1914 – January Footnotes

[1] Dr. Carl L. Alsberg, Chief of the Bureau of Chemistry and. Food and Drug Law Administrator, 1912-1921.

[2] Mary Engle Pennington (1872 – 1952) was an American bacteriological chemist and refrigeration engineer. Her involvement with refrigerated boxcar design at the Food Research Laboratory led to an interest in the entire process of transporting and storing perishable food, including both refrigerated transport and home refrigeration.

[3] The Heinz Ocean Pier, also called “The Crystal Palace by the Sea” or “The Sea Shore Home of the 57 Varieties,” was an attraction in Atlantic City from 1899 to 1944. Visitors could attend demonstrations and lectures, obtain free samples of Heinz products, relax in a rocking chair in the reading room, or view the collection of art and curiosities, since the main area of the pavilion contained an exhibition of 144 paintings, bronzes, tapestries and curios some of which had been shown at the Columbian World Exposition. Heinz Pier was washed away in a hurricane in September 1944. In the forty-six years of its existence, an estimated 50 million people visited the pier, and every one of them was offered the Heinz pickle pin.

[4] Million Dollar Pier was built by Captain John L. Young in partnership with Kennedy Crossan a builder from Philadelphia. In 1906 he announced that he was going to build a new pier “to cost a million dollars!” at the foot of Arkansas Avenue. The new pier opened as Young’s Million Dollar Pier on July 26, 1906, with a length of 1,900 feet (580 m). The Million Dollar Pier had what was claimed to be the world’s largest ballroom, as well as a Hippodrome Theater with 4,000 seats, Exhibit Hall, Greek Temple, aquarium and a roller skating rink. In 1908 Young built a mansion on the pier for himself, with the address as “No. 1 Atlantic Ocean.” At the ocean end of the pier, there were daily fish net hauls that were often directed by Captain Young himself.

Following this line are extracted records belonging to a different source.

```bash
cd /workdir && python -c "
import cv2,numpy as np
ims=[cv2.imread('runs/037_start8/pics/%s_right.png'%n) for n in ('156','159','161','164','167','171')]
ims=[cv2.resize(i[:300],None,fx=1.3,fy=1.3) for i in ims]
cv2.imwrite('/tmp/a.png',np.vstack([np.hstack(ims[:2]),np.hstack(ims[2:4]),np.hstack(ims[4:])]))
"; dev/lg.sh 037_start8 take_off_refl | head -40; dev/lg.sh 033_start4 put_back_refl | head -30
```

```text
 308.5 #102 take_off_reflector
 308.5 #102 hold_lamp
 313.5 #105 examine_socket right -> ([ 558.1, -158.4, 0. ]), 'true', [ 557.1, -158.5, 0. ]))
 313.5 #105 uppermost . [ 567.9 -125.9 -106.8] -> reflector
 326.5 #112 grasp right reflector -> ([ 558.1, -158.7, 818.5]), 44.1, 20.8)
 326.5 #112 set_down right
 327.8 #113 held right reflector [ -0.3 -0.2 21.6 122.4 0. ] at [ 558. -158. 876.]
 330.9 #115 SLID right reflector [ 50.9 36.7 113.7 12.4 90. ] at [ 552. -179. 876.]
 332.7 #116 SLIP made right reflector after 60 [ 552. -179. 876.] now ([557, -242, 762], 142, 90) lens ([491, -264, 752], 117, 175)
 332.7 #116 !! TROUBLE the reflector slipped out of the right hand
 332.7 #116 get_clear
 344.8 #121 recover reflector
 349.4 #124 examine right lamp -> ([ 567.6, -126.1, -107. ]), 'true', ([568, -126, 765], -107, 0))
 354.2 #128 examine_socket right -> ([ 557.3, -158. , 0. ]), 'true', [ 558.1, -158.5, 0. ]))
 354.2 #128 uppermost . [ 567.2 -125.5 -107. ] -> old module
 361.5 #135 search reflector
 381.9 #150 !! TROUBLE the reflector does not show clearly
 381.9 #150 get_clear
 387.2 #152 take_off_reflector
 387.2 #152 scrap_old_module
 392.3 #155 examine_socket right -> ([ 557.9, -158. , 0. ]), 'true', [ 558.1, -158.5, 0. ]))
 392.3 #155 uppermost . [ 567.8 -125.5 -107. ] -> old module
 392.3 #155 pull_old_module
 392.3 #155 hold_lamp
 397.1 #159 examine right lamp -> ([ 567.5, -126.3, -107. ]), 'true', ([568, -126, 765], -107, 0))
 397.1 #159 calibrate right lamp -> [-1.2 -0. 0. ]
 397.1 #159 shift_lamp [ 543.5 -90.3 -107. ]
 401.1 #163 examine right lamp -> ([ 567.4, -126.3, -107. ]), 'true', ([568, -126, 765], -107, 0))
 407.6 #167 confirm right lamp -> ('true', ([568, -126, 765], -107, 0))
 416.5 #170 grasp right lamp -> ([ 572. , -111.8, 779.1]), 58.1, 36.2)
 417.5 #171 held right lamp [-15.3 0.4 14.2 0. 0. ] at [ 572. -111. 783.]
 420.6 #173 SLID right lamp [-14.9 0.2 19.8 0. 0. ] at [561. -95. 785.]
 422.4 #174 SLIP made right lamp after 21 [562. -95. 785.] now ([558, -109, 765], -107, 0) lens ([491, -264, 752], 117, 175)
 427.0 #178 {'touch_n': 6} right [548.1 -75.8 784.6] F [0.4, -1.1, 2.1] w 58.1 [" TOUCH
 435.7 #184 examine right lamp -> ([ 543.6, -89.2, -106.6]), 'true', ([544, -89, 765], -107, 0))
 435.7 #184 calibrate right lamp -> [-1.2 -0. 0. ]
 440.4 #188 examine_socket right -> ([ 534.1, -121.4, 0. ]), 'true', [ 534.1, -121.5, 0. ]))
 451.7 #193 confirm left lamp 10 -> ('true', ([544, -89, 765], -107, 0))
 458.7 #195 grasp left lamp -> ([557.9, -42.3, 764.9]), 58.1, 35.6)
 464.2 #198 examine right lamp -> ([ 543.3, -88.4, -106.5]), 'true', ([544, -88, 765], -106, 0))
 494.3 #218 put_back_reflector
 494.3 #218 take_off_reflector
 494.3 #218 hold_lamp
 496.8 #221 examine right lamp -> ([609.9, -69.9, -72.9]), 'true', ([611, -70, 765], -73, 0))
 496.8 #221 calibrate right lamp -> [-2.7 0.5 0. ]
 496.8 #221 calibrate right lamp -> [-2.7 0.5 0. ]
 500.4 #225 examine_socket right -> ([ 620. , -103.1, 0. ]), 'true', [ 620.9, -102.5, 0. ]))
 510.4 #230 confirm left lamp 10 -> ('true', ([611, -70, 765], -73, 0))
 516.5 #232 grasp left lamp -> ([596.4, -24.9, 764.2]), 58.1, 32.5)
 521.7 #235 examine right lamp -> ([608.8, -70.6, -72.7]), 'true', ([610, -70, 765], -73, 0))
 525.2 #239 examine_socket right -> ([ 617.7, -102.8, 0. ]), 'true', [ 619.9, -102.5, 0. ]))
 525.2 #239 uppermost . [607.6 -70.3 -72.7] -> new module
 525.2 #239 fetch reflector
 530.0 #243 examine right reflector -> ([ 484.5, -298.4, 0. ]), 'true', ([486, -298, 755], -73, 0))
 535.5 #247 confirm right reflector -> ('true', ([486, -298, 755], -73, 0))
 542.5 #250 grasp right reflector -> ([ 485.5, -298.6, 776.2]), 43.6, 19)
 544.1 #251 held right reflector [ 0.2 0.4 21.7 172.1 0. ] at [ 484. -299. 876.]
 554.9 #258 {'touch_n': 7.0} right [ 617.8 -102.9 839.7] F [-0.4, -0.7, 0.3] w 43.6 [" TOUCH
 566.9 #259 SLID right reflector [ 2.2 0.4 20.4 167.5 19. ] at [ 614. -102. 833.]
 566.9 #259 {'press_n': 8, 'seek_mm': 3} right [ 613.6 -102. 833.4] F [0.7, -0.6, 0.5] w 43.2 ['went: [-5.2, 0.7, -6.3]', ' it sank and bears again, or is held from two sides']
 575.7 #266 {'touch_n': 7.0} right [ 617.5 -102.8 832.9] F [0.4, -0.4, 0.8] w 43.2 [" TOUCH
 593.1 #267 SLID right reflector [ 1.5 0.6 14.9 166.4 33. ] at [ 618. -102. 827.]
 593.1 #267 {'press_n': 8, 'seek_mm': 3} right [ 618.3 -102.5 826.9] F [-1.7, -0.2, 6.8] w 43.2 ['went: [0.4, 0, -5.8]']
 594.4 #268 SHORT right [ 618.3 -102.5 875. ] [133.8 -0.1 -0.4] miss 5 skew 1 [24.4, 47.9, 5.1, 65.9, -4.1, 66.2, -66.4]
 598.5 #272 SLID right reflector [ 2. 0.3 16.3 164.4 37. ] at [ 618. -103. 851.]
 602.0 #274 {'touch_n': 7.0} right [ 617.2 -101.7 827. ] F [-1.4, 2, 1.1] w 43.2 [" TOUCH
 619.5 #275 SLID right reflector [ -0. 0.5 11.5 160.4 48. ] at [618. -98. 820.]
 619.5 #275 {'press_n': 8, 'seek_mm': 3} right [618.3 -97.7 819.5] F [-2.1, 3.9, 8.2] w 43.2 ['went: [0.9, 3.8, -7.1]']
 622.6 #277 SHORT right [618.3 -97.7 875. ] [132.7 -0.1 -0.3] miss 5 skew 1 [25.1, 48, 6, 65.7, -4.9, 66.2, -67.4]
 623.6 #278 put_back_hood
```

[5] Agnes Repplier (1855 – 1950) was an American essayist. She became one of America’s chief representatives of the discursive essay, displaying wide reading and apt quotation. Her writings contain literary criticism as well as comments on contemporary life. These characteristics were already apparent in the first essay which she contributed to the Atlantic Monthly (April 1886), entitled “Children, Past and Present.”

[6] Henry Allingham was an old family friend of Kate’s. Son of artist, Helen Allingham R.W.S. Married to Nell.